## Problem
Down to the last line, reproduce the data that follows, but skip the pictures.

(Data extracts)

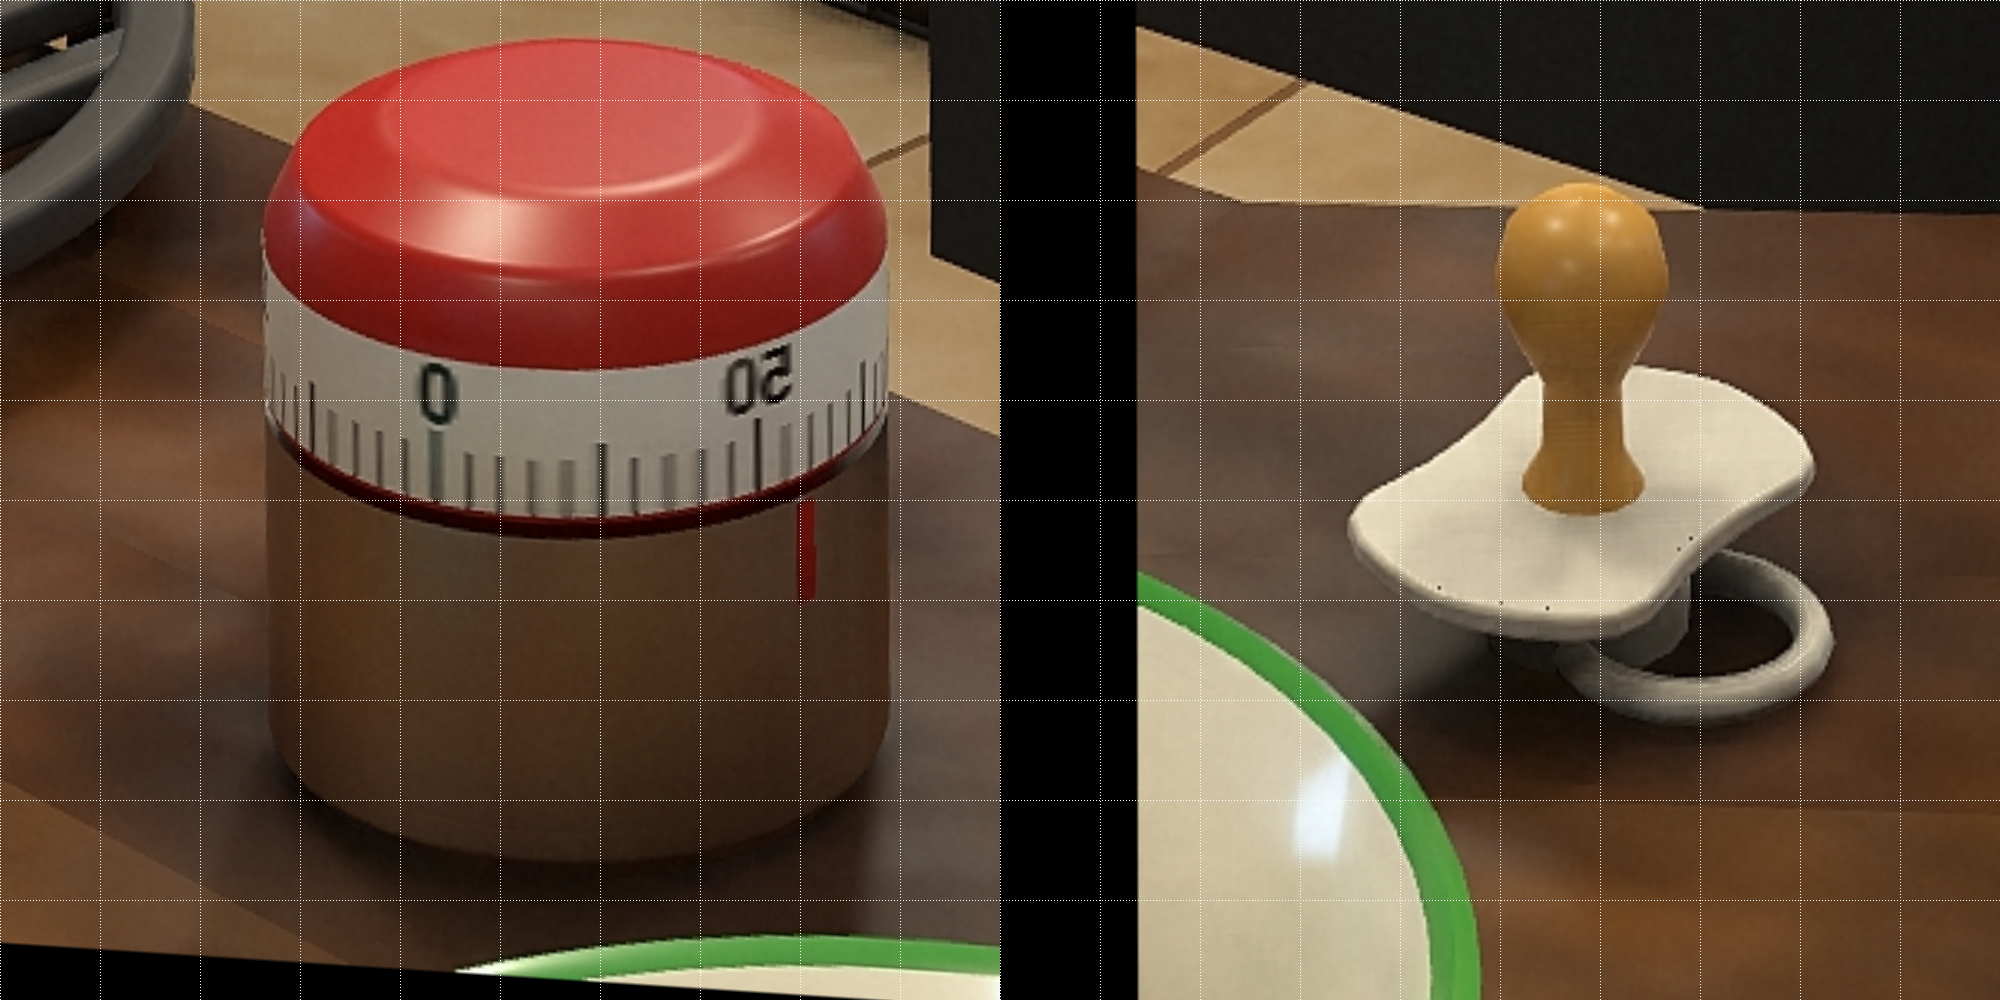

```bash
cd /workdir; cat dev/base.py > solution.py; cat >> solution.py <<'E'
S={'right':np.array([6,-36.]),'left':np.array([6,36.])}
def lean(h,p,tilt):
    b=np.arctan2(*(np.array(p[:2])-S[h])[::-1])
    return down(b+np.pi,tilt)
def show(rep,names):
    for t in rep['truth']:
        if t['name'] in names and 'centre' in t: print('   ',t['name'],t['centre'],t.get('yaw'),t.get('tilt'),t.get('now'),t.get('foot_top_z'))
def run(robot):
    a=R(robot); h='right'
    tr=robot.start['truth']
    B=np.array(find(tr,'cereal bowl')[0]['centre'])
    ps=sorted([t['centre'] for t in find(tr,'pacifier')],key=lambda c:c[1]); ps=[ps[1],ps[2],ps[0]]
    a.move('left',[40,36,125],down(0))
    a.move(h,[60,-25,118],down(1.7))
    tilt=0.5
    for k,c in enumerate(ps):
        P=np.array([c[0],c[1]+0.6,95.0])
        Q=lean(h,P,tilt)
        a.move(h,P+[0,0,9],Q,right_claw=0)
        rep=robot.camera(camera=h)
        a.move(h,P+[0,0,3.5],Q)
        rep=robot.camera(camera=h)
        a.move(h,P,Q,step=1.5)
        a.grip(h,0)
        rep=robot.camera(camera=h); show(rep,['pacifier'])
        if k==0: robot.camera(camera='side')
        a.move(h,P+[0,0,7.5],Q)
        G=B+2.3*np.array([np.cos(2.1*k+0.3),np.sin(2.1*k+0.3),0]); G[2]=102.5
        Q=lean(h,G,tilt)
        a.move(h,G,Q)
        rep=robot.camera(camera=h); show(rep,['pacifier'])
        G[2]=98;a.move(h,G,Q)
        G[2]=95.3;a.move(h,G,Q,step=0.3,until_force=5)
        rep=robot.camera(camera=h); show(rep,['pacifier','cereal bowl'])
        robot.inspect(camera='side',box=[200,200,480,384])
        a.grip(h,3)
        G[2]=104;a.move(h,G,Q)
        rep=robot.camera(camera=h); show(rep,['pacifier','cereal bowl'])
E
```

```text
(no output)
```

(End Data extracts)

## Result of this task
```bash
cd /workdir; cat dev/base.py > solution.py; cat >> solution.py <<'E'
S={'right':np.array([6,-36.]),'left':np.array([6,36.])}
def lean(h,p,tilt):
    b=np.arctan2(*(np.array(p[:2])-S[h])[::-1])
    return down(b+np.pi,tilt)
def show(rep,names):
    for t in rep['truth']:
        if t['name'] in names and 'centre' in t: print('   ',t['name'],t['centre'],t.get('yaw'),t.get('tilt'),t.get('now'),t.get('foot_top_z'))
def run(robot):
    a=R(robot); h='right'
    tr=robot.start['truth']
    B=np.array(find(tr,'cereal bowl')[0]['centre'])
    ps=sorted([t['centre'] for t in find(tr,'pacifier')],key=lambda c:c[1]); ps=[ps[1],ps[2],ps[0]]
    a.move('left',[40,36,125],down(0))
    a.move(h,[60,-25,118],down(1.7))
    tilt=0.5
    for k,c in enumerate(ps):
        P=np.array([c[0],c[1]+0.6,95.0])
        Q=lean(h,P,tilt)
        a.move(h,P+[0,0,9],Q,right_claw=0)
        rep=robot.camera(camera=h)
        a.move(h,P+[0,0,3.5],Q)
        rep=robot.camera(camera=h)
        a.move(h,P,Q,step=1.5)
        a.grip(h,0)
        rep=robot.camera(camera=h); show(rep,['pacifier'])
        if k==0: robot.camera(camera='side')
        a.move(h,P+[0,0,7.5],Q)
        G=B+2.3*np.array([np.cos(2.1*k+0.3),np.sin(2.1*k+0.3),0]); G[2]=102.5
        Q=lean(h,G,tilt)
        a.move(h,G,Q)
        rep=robot.camera(camera=h); show(rep,['pacifier'])
        G[2]=98;a.move(h,G,Q)
        G[2]=95.3;a.move(h,G,Q,step=0.3,until_force=5)
        rep=robot.camera(camera=h); show(rep,['pacifier','cereal bowl'])
        robot.inspect(camera='side',box=[200,200,480,384])
        a.grip(h,3)
        G[2]=104;a.move(h,G,Q)
        rep=robot.camera(camera=h); show(rep,['pacifier','cereal bowl'])
E
```

```text
(no output)
```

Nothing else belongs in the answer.